Após estrear filme, Alceu Valença lança DVD sinfônico 'Valencianas'
Cada vez mais multimídia, cantor pernambucano finaliza ainda livro de poesia que lançará em Portugal
No interior do agreste pernambucano, na cidade de São Bento do Una, nos anos 1950, um menino teve seu primeiro contato com a música. E essa aproximação ocorreu não com os registros sonoros gravados em disco, mas através da melodia viva da rua. Os cantos e cantigas do sertão — a voz dos cordelistas, dos aboiadores, dos cantadores — se tornariam a força motriz responsável por forjar a obra de um dos artistas mais conhecidos do Brasil.
— Era o som do povo. Luiz Gonzaga, quando entra na minha formação, já era um reflexo do som secular que eu estava ouvindo — conta Alceu Valença.
Seis décadas depois, suas canções, nascidas da caldeirada musical que o nutriu na infância, sai do descompromisso das praças para a solenidade de um palco de concerto. Lançados recentemente, o CD e o DVD “Valencianas” (Deckdisc), gravados ao vivo, com a Orquestra de Ouro Preto, no Grande Teatro do Palácio das Artes, em Belo Horizonte, apresentam um resumo de seu repertório em roupagem orquestral.
— Se pensarmos na formação do músico de concerto, estamos acostumados com a escola europeia de aprendizagem. Se você pega uma música e fala que é um allegro, ele vai entender. Se falarmos que é um maracatu, já não pega de primeira — explica o regente da orquestra, Rodrigo Toffolo. — O Alceu trouxe uma série de ritmos e uma brasilidade muito fortes. E essa é uma contribuição muito importante na formação dos músicos.
Apesar da união entre música erudita e popular não ser novidade, o desafio do projeto está justamente na multiplicidade do cancioneiro de Alceu, que desfila por frevo, maracatu, xote e até bossa. Assim, 40 anos de carreira se transformam em 14 faixas, que abrangem números como “La belle de jour”, “Ladeiras”, “Sete desejos” e “Tropicana”. Uma delas, a suíte de três movimentos “Abertura Valenciana”, escrita pelo violinista Mateus Freire — que escreveu todos os arranjos do disco —, é prelúdio para a entrada no mundo do cantor.
— O Mateus é um compositor paraibano de 27 anos. Ele cresceu nessa veia armorial. A construção é um passeio por vários gêneros, e explode no final com a melodia de “Anunciação” — diz Toffolo.

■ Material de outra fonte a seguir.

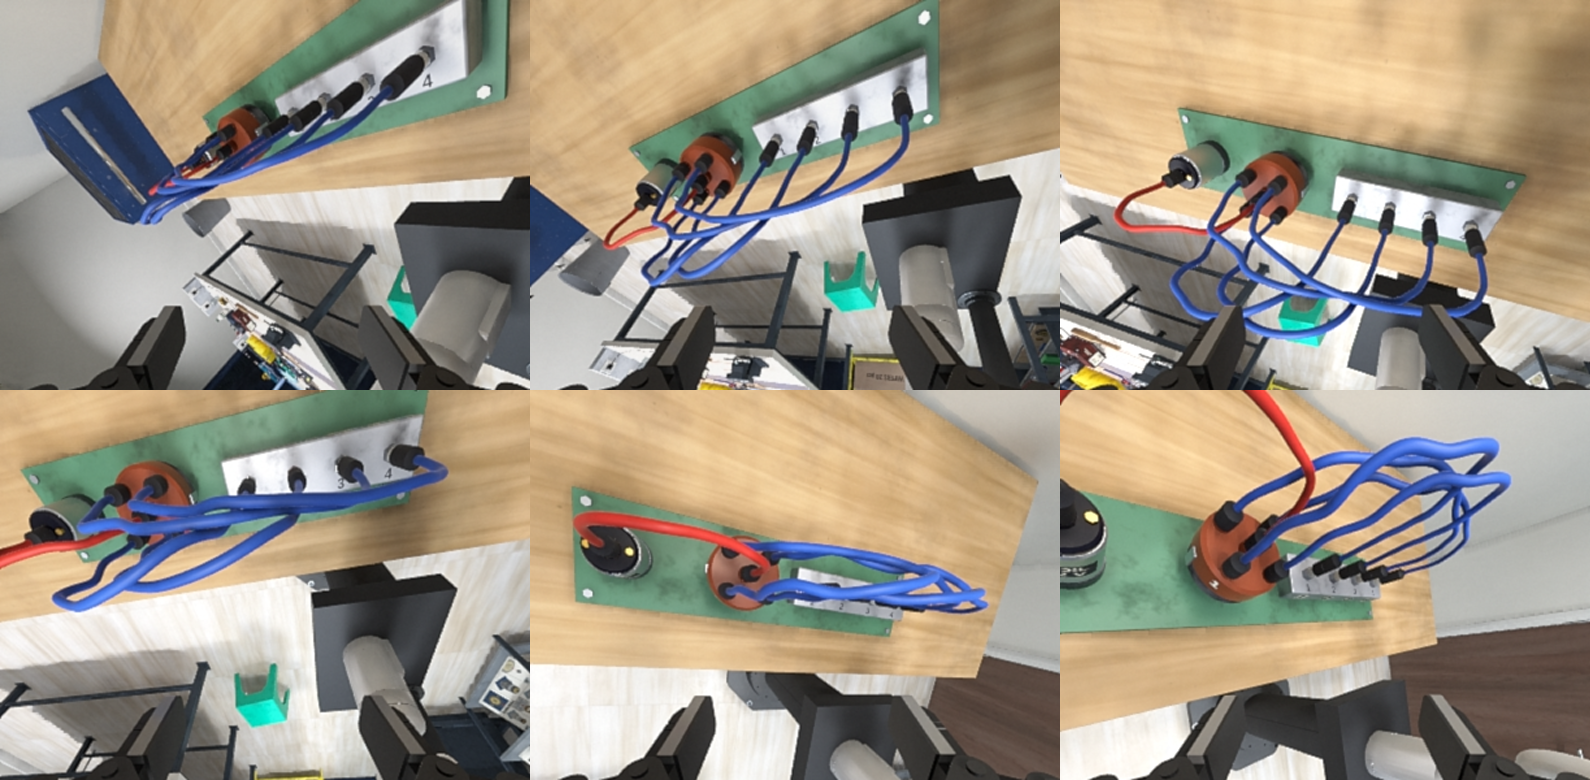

Além dos 30 músicos da orquestra, Alceu foi acompanhado por uma banda formada por baixo elétrico, bateria, guitarra e percussão. A receita sonora ainda tem rabeca, sanfona, triângulo, copos de cristal e um serrote.
— A grande inovação das valencianas é a inversão da estrutura. Quem comanda as ações é a orquestra, não a banda — conta Toffolo. — Alceu era o solista, como um violinista ou pianista.
Para Alceu, essa confluência de timbres e sons foi um processo bastante natural.
— Esses instrumentos estavam todos em meu universo. O berimbau pernambucano, que é o berimbau de bacia, e a rabeca. O primo de meu avô, tio Juventino, tocava sanfona de oito baixos. E quando alguém toca esse tipo de sanfona, outra pessoa toca a zabumba — explica o cantor.
“O poeta da madrugada”
Em um ano cheio de lançamentos — o disco carnavalesco “Amigo da arte”, a estreia como cineasta com “A luneta do tempo”, no Festival de Gramado, e o primeiro single do projeto “As estações de Alceu Valença” —, o músico não para com “Valencianas”. Em agosto, fechou contrato com a editora portuguesa Chiado para lançar seu primeiro livro, com o título provisório de “O poeta da madrugada”, em Portugal (ainda sem previsão para lançar ao Brasil).
— O livro deve sair lá em janeiro. A ideia é colocar versos que escrevi no sertão, em Recife... Tem poemas que fiz para as cidades, além de letras de músicas — diz.
Aos 68 anos, aposentadoria é uma palavra distante para Alceu.
— Artista não se aposenta porque o palco é vitamina e analgésico.